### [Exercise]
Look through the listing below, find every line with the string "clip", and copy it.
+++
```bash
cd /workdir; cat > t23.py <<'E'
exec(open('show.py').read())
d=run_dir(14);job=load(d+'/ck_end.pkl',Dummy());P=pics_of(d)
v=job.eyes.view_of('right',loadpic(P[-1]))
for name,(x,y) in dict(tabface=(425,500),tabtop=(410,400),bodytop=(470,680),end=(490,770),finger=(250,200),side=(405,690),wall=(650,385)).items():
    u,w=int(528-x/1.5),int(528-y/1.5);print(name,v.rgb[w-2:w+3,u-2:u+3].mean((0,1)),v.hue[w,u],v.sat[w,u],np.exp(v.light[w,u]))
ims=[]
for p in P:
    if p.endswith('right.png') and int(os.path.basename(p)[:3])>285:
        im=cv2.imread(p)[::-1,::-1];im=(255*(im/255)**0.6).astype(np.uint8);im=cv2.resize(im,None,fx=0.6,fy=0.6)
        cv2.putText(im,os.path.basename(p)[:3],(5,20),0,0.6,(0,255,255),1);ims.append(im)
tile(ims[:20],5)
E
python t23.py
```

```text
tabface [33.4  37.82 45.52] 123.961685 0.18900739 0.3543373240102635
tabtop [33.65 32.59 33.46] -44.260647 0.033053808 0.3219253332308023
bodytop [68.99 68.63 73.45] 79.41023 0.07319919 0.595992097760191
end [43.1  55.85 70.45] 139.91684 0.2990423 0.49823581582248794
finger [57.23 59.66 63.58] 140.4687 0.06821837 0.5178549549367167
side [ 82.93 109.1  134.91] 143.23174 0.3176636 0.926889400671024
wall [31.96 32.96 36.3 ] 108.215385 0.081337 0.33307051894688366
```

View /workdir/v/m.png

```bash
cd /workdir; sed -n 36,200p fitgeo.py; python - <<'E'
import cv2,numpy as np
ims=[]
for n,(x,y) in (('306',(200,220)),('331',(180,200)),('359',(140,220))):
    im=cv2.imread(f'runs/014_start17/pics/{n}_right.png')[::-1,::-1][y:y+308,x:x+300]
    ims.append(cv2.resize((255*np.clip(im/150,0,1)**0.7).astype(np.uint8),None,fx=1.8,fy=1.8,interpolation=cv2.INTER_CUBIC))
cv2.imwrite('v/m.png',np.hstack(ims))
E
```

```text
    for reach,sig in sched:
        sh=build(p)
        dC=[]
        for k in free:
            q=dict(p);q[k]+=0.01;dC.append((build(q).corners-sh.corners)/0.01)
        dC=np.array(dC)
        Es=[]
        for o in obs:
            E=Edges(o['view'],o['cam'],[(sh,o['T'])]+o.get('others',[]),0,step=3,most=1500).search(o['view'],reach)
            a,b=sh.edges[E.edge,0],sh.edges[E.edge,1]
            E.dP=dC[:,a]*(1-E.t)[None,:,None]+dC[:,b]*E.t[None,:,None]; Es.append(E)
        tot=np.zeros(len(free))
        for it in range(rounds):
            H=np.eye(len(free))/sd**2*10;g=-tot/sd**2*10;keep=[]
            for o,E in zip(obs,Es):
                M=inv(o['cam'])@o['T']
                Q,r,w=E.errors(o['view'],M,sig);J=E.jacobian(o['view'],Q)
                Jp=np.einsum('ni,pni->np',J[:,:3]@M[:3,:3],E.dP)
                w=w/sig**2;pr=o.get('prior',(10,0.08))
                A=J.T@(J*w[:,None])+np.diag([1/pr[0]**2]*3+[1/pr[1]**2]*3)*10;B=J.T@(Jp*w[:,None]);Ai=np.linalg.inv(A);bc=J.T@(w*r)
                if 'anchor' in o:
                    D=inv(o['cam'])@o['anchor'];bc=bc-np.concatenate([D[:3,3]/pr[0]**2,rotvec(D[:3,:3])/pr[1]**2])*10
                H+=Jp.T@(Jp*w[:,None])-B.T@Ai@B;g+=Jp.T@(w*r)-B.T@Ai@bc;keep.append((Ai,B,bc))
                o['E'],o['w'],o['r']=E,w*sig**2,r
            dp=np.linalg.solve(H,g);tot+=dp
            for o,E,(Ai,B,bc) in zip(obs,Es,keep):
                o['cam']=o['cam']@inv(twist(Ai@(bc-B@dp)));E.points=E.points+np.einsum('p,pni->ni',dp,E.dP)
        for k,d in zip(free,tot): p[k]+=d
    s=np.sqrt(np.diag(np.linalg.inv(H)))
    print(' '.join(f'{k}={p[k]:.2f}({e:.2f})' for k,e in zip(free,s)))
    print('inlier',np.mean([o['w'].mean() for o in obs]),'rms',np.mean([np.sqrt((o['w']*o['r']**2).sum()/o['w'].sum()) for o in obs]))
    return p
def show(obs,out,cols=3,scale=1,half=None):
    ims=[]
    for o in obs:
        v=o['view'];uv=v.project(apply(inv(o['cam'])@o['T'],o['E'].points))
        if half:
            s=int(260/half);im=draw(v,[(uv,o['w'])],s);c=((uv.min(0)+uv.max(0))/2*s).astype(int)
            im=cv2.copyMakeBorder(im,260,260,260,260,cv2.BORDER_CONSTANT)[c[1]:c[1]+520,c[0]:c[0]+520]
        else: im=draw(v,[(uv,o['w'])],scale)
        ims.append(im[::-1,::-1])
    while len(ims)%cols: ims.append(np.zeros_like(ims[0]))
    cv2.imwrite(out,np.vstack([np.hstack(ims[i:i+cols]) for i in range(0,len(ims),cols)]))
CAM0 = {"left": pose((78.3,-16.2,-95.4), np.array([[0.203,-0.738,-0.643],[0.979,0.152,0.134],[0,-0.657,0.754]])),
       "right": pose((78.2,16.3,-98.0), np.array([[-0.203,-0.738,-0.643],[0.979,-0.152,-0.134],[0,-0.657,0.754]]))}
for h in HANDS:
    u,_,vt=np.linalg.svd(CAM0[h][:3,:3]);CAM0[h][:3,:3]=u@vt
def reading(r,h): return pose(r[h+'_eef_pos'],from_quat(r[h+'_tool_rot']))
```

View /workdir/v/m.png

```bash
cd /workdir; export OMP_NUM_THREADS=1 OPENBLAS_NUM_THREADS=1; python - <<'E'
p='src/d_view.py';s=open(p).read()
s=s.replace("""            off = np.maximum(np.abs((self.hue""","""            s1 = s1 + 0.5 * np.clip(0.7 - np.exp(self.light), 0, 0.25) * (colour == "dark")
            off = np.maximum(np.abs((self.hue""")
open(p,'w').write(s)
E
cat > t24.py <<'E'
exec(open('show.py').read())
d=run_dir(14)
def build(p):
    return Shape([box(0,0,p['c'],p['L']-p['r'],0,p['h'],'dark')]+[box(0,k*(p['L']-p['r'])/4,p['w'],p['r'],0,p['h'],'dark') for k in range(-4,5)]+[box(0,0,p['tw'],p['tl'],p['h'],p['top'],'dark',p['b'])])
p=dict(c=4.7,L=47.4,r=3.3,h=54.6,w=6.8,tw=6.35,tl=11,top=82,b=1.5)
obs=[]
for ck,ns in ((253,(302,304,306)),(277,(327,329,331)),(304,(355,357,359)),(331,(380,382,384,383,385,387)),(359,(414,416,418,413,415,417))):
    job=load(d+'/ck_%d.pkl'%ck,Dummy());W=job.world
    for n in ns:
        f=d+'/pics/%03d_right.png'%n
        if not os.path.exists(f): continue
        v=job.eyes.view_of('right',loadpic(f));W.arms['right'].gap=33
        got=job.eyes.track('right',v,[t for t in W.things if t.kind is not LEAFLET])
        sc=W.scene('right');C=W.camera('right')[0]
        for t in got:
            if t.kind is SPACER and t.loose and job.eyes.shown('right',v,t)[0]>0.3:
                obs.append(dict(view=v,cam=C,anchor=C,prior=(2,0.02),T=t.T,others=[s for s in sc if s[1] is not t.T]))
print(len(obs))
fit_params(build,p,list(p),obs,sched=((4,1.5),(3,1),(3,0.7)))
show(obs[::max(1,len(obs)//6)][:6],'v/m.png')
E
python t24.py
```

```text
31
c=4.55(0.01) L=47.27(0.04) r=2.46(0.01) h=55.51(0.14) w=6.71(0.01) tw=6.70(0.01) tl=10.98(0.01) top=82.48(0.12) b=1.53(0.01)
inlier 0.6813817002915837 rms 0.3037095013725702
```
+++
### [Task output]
    ims.append(cv2.resize((255*np.clip(im/150,0,1)**0.7).astype(np.uint8),None,fx=1.8,fy=1.8,interpolation=cv2.INTER_CUBIC))
s=s.replace("""            off = np.maximum(np.abs((self.hue""","""            s1 = s1 + 0.5 * np.clip(0.7 - np.exp(self.light), 0, 0.25) * (colour == "dark")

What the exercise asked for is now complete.